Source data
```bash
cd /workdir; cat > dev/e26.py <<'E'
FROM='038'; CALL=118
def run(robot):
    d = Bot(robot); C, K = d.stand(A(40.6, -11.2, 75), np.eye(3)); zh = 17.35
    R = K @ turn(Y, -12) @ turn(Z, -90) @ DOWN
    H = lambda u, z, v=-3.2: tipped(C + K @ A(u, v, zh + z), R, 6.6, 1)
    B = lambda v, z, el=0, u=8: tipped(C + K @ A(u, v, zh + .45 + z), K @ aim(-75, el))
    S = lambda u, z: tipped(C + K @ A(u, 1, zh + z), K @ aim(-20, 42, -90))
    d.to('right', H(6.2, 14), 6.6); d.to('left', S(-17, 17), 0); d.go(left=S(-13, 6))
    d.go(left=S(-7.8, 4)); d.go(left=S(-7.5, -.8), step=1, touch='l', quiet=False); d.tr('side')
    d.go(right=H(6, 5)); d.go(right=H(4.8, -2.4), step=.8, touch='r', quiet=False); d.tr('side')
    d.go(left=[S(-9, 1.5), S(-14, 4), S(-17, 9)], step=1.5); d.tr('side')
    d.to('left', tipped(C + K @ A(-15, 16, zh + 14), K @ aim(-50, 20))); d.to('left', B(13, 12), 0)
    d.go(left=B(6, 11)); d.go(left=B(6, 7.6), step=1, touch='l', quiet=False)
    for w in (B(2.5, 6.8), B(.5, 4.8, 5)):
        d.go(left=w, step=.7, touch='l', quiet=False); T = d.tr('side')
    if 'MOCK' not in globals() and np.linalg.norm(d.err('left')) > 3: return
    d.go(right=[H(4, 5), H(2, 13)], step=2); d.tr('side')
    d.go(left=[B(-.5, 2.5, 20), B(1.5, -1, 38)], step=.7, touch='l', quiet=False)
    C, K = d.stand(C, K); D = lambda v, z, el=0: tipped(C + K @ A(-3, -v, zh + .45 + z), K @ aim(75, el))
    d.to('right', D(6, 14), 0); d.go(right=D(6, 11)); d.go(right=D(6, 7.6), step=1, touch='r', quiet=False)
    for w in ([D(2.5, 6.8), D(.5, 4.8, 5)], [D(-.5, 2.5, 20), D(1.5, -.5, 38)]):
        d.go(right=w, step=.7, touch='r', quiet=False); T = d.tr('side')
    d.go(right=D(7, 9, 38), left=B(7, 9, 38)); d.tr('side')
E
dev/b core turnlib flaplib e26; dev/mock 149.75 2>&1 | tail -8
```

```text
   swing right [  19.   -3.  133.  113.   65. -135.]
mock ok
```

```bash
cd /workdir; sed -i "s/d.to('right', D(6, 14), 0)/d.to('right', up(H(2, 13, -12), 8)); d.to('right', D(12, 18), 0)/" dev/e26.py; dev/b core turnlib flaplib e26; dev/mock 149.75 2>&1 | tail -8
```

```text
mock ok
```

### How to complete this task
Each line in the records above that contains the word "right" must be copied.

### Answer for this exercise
    d.to('right', H(6.2, 14), 6.6); d.to('left', S(-17, 17), 0); d.go(left=S(-13, 6))
    d.go(right=H(6, 5)); d.go(right=H(4.8, -2.4), step=.8, touch='r', quiet=False); d.tr('side')
    d.go(right=[H(4, 5), H(2, 13)], step=2); d.tr('side')
    d.to('right', D(6, 14), 0); d.go(right=D(6, 11)); d.go(right=D(6, 7.6), step=1, touch='r', quiet=False)
        d.go(right=w, step=.7, touch='r', quiet=False); T = d.tr('side')
    d.go(right=D(7, 9, 38), left=B(7, 9, 38)); d.tr('side')
   swing right [  19.   -3.  133.  113.   65. -135.]
cd /workdir; sed -i "s/d.to('right', D(6, 14), 0)/d.to('right', up(H(2, 13, -12), 8)); d.to('right', D(12, 18), 0)/" dev/e26.py; dev/b core turnlib flaplib e26; dev/mock 149.75 2>&1 | tail -8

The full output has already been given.